One of these major concerns is the requirement to physically file for VAT refunds at the BIR’s VAT Credit Audit Division (VCAD) in Quezon City.
“This is the exporter/taxpayers’ money that they are refunding. Imposing difficult processes is not fair, considering that there is cost of money and the negative impacts on their cash flows, particularly of MSMEs,” he pointed out.
He suggested that until an electronic system for filing is developed, the BIR should decentralize the processing of VAT refunds by setting up VCAD branch offices that can decide and act on VAT refund applications and even release the funds.
Another issue raised is the need to keep and duplicate voluminous documents, which companies regard as yet another unnecessary and additional process that transfers the burden of proof on their shoulders.
Ortiz-Luis suggested that the BIR instead issue rules on the automatic assessment of VAT refunds where input VAT exceeds output VAT in the case of MSME exporters without further need for separate forms and supplementary evidence.

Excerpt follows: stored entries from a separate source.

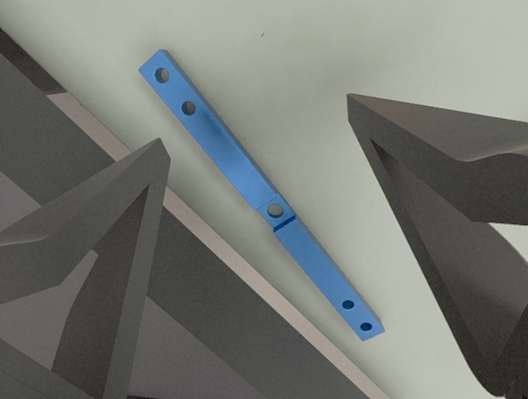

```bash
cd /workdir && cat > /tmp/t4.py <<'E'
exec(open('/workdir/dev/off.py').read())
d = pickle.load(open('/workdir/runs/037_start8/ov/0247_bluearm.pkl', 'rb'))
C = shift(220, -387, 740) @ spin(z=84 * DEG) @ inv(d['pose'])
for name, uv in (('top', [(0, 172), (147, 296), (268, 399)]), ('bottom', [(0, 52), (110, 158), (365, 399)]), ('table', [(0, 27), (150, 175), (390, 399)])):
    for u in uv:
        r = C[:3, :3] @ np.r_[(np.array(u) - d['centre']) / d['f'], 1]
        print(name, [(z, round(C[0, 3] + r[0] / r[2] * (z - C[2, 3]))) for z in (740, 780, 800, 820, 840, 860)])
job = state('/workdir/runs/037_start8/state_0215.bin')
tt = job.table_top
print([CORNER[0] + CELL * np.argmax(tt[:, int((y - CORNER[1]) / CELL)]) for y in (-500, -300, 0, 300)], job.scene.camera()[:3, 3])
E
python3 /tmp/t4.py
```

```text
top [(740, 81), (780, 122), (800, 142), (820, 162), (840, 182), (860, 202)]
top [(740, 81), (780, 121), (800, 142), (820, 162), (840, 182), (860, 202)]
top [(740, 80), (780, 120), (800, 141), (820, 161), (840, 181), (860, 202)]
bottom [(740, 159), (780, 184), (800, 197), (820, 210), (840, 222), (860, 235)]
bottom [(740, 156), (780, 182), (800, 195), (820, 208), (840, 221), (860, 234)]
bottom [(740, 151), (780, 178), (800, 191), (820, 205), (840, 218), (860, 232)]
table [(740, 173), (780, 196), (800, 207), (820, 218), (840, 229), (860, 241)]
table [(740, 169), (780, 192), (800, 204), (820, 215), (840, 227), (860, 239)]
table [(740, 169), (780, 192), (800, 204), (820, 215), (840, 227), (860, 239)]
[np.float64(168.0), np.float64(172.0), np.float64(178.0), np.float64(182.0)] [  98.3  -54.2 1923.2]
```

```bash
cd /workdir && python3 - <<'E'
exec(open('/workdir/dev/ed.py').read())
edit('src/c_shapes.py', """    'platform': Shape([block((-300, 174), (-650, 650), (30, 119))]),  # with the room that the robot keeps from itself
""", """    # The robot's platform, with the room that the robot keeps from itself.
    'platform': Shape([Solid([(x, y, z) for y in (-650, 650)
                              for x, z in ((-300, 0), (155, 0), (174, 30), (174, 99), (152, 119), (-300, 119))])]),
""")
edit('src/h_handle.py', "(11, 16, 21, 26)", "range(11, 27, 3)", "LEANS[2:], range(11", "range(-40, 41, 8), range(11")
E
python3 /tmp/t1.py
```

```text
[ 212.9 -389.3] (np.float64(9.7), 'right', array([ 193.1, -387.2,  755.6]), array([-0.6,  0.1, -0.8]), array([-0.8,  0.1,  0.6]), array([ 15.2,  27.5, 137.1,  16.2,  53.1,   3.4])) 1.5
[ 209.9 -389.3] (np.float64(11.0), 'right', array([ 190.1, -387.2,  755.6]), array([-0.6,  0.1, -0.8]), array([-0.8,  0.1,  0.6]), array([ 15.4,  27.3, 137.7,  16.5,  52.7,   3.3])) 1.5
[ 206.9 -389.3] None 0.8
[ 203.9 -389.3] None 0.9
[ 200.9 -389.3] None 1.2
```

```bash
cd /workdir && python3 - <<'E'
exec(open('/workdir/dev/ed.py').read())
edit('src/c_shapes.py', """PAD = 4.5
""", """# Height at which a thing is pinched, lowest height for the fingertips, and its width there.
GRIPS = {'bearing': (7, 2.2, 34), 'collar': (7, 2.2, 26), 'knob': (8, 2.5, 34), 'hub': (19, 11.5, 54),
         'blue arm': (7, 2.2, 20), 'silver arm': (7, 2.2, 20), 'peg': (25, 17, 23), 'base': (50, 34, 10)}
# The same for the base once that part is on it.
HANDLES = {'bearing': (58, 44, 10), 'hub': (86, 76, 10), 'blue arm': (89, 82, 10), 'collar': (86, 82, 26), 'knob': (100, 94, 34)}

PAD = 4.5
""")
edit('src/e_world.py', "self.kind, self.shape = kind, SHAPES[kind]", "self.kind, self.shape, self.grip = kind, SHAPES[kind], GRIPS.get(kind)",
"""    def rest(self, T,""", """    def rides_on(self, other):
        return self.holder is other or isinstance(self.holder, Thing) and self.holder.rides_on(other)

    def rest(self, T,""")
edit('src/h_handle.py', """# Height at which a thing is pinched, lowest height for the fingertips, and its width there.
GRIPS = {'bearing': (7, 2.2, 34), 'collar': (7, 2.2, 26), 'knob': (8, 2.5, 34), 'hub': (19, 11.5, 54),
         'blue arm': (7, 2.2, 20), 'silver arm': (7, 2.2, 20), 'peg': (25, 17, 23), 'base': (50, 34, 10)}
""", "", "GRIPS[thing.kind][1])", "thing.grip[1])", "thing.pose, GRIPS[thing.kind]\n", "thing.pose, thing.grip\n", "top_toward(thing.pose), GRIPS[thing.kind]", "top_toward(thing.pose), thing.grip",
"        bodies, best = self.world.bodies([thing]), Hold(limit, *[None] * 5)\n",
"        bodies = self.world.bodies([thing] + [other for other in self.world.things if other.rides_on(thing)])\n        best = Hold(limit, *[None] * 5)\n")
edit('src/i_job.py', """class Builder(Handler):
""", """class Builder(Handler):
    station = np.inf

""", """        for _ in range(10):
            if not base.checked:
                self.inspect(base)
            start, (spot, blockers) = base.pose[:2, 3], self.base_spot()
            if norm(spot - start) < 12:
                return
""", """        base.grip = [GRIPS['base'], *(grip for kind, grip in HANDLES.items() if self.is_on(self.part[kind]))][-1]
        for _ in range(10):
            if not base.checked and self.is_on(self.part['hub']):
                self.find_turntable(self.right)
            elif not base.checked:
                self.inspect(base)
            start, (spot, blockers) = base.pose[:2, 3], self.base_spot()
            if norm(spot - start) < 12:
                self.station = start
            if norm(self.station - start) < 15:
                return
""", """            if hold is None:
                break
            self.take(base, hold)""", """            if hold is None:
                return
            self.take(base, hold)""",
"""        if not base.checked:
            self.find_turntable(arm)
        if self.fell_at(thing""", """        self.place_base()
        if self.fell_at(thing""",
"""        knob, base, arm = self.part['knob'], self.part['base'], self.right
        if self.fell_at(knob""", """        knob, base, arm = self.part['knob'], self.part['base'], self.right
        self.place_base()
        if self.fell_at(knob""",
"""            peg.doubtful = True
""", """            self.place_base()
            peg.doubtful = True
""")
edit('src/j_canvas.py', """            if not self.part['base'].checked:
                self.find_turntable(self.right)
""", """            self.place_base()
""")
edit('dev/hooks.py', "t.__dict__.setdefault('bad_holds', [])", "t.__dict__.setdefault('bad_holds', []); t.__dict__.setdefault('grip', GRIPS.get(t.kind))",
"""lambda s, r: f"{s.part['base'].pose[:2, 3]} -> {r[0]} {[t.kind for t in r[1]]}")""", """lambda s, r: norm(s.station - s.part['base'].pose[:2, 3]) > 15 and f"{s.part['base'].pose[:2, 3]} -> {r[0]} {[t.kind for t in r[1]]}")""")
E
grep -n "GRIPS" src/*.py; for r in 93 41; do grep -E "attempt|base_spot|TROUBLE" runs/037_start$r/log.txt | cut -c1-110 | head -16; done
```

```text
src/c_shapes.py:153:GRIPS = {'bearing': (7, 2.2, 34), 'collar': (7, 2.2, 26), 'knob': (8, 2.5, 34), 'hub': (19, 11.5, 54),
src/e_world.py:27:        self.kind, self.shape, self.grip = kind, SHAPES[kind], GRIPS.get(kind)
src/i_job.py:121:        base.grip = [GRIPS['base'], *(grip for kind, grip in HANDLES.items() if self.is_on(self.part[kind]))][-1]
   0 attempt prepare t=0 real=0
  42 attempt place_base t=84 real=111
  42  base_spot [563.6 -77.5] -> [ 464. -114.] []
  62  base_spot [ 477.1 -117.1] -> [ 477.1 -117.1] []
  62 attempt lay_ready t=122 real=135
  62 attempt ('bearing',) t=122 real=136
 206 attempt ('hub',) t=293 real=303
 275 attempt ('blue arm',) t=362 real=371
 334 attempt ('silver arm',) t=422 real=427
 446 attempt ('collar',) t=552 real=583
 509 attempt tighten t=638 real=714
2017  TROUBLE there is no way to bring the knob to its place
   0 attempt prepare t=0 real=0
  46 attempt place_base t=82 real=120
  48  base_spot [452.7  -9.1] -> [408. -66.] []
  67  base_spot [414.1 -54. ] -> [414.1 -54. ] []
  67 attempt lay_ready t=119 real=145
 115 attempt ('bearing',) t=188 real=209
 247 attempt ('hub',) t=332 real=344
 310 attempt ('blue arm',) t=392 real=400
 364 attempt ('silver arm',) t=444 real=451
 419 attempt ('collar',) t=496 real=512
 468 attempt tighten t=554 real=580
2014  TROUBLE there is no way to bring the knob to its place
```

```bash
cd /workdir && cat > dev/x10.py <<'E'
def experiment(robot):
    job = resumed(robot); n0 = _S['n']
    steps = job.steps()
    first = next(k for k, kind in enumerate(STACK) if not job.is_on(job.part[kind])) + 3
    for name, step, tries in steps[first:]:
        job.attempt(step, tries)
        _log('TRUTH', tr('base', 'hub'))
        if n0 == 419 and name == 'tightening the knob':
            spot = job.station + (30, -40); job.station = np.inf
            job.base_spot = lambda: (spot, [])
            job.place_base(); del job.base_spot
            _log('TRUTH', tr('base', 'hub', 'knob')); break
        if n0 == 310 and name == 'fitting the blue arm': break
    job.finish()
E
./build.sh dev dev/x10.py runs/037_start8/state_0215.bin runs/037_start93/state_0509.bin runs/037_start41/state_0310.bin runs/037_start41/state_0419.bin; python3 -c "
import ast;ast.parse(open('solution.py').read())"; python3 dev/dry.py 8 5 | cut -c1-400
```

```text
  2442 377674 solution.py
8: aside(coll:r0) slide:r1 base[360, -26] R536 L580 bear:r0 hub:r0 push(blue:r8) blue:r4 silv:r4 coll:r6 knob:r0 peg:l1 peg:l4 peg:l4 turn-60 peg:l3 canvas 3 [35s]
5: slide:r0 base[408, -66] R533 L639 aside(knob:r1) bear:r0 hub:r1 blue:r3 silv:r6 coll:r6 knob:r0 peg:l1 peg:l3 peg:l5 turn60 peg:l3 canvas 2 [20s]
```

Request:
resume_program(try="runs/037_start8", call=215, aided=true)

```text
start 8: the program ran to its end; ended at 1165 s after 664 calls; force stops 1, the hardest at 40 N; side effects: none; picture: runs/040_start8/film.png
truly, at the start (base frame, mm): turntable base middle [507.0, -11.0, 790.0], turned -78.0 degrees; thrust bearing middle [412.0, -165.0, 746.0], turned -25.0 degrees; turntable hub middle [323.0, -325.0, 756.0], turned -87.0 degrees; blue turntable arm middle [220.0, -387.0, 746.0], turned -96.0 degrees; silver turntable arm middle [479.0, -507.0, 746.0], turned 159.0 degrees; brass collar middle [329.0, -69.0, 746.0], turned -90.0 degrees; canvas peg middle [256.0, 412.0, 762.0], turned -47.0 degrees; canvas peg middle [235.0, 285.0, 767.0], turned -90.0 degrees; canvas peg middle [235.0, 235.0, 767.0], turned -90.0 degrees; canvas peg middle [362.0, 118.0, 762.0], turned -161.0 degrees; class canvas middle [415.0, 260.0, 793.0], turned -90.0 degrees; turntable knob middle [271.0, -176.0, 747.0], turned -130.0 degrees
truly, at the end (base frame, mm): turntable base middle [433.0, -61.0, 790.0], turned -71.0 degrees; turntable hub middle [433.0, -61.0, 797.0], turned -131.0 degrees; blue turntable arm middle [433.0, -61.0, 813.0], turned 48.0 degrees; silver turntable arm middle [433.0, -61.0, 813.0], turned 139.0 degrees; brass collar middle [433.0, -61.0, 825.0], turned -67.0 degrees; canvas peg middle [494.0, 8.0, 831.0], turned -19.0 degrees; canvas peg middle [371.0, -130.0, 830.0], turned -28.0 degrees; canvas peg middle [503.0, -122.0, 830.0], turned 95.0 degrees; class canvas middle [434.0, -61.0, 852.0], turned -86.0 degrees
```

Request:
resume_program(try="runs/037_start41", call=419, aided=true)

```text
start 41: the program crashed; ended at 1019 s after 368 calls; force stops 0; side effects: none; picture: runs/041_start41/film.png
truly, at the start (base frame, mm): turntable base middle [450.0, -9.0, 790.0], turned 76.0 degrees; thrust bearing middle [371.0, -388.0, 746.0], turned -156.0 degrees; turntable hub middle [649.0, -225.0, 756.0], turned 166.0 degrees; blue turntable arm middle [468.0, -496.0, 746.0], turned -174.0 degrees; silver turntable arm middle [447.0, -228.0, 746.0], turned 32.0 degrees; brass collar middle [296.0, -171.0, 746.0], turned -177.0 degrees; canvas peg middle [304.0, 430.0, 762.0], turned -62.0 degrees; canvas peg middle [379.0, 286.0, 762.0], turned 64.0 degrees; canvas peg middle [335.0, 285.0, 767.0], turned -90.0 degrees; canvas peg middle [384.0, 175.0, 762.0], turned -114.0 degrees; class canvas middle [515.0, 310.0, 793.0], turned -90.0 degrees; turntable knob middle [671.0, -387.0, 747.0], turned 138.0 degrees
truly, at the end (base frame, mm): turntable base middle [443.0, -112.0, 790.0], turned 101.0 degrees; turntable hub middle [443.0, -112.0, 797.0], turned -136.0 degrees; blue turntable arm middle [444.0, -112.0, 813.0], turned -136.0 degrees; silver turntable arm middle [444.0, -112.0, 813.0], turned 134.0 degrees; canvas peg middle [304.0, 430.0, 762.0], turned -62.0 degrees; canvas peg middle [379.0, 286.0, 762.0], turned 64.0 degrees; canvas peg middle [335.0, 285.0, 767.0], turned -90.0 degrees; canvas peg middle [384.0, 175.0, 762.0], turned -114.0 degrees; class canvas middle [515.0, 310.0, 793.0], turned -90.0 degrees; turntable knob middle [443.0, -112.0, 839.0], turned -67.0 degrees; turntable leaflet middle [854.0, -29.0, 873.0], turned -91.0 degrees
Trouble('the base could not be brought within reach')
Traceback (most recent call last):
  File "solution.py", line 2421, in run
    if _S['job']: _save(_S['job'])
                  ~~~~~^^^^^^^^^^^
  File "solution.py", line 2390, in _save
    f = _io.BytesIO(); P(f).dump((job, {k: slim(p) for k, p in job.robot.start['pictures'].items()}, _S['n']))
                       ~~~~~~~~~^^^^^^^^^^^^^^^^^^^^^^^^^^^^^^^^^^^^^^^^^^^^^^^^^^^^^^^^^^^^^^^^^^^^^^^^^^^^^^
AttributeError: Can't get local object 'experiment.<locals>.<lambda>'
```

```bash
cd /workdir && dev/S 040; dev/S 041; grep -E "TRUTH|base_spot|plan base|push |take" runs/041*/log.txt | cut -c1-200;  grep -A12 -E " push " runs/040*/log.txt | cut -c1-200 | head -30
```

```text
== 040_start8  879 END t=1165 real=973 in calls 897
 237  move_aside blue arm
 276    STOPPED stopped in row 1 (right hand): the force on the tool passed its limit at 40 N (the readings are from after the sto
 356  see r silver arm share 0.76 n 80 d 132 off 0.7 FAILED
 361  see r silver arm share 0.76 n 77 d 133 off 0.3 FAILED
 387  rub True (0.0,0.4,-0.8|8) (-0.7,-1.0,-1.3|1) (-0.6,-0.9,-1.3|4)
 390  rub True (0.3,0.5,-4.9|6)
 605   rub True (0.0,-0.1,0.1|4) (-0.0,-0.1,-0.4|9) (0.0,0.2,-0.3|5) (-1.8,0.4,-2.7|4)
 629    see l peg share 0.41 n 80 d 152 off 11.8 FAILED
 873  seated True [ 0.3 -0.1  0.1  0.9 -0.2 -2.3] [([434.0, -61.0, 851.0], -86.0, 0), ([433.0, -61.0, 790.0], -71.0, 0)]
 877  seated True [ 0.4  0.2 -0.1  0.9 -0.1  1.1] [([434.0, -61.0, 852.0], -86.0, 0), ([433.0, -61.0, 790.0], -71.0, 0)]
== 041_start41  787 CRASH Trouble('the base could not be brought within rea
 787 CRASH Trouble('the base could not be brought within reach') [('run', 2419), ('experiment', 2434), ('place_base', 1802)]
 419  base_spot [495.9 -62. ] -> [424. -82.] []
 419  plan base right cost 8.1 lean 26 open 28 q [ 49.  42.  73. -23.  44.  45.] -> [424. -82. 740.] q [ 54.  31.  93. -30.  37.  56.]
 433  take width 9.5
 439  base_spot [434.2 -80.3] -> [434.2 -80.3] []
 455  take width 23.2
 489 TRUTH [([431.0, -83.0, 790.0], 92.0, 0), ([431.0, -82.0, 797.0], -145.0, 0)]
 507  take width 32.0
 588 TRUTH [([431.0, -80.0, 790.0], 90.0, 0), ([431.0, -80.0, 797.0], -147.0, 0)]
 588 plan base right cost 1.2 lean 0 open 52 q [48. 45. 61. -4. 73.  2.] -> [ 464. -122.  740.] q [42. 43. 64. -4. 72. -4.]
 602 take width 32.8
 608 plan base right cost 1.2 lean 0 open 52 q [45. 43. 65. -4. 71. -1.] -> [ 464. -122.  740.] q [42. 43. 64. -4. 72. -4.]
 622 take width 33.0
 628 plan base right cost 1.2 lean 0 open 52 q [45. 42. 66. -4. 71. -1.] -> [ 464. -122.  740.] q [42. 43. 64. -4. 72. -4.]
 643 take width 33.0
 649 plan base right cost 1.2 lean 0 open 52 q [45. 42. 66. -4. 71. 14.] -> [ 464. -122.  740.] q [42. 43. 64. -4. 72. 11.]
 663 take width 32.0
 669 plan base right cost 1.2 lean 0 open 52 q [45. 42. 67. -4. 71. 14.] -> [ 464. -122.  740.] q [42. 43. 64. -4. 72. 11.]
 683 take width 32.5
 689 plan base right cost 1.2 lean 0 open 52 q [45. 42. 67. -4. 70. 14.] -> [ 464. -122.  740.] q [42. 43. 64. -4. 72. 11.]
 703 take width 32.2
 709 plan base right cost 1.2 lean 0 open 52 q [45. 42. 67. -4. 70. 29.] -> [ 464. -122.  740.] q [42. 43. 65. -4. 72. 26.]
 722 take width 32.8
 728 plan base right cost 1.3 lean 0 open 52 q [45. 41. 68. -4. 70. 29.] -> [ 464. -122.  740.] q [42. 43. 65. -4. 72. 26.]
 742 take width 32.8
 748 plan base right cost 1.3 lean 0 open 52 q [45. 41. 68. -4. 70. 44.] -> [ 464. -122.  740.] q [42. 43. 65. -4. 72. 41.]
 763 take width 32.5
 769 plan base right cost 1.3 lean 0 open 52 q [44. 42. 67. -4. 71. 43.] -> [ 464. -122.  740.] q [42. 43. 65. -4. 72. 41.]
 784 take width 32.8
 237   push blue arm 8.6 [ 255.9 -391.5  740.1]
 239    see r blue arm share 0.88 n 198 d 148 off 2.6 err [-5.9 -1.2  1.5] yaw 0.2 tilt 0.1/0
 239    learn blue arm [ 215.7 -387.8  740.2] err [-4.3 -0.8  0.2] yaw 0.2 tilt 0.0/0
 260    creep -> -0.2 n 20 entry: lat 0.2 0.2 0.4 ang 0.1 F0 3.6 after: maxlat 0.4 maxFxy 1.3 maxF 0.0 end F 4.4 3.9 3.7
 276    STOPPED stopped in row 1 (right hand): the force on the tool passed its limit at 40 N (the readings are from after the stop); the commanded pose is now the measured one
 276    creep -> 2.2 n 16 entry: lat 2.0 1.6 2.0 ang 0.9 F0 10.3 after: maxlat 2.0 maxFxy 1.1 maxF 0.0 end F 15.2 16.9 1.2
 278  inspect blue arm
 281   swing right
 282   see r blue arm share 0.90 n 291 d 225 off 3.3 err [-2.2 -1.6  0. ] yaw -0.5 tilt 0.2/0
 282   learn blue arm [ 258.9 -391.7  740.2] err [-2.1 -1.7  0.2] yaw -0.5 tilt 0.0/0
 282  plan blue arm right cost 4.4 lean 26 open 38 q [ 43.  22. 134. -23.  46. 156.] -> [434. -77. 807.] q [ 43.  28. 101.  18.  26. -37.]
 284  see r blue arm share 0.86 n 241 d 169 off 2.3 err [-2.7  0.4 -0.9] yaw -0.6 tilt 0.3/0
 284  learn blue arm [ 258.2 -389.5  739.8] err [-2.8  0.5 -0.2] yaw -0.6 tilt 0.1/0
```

“Exports account for some 30% of the country’s GDP and failures in this refund system will be a disincentive to exporters,” he said.
Also being questioned is the linking of incentives to the Strategic Investments Priorities Plan (SIPP), as the trade leader said the priority investment sectors may change depending on leadership.
Under the Corporate Recovery and Tax Incentives for Enterprises (CREATE) law, an SIPP should be drafted that will identify priority projects or activities that shall receive incentives from the government.
Exporters/exports should be a permanent beneficiary under the SIPP, Ortiz-Luis stated.
Furthermore, enterprises are pushing to have a provision included in RR 9-2021 on the full VAT refund in cash—not in the problematic tax credit certificates—within the 90-day timeframe for BIR to process and grant claims for VAT refunds.
“An efficient refund system through cash will help lessen the burden of this new policy,” he said.
And to avoid the reported anomalies that have hounded the VAT refund system, he said “a system of track-and trace will easily address this problem without disrupting the status quo especially exporters who are already [under] so much pressure.”
The policy was one of the major topics in the recent PHILEXPORT General Membership Meeting where member-exporters expressed frustration, anger and confusion on this new directive, noting that it seems to facilitate convenience for regulators in plugging issues such as smuggling, while leaving exporters and MSMEs to address the negative impacts on them.
Exporters also noted that the pro-export and pro-MSME statements by the government leave much to be desired, since regulations such as this provide contradictory impacts on them.
PHILEXPORT has opposed the imposition of VAT on exports during consultations on the TRAIN Act, which took effect in 2018. It pointed out that taking away the zero VAT rating for indirect exports would hurt the entire export community and the local industries the Department of Trade and Industry is trying to develop and strengthen.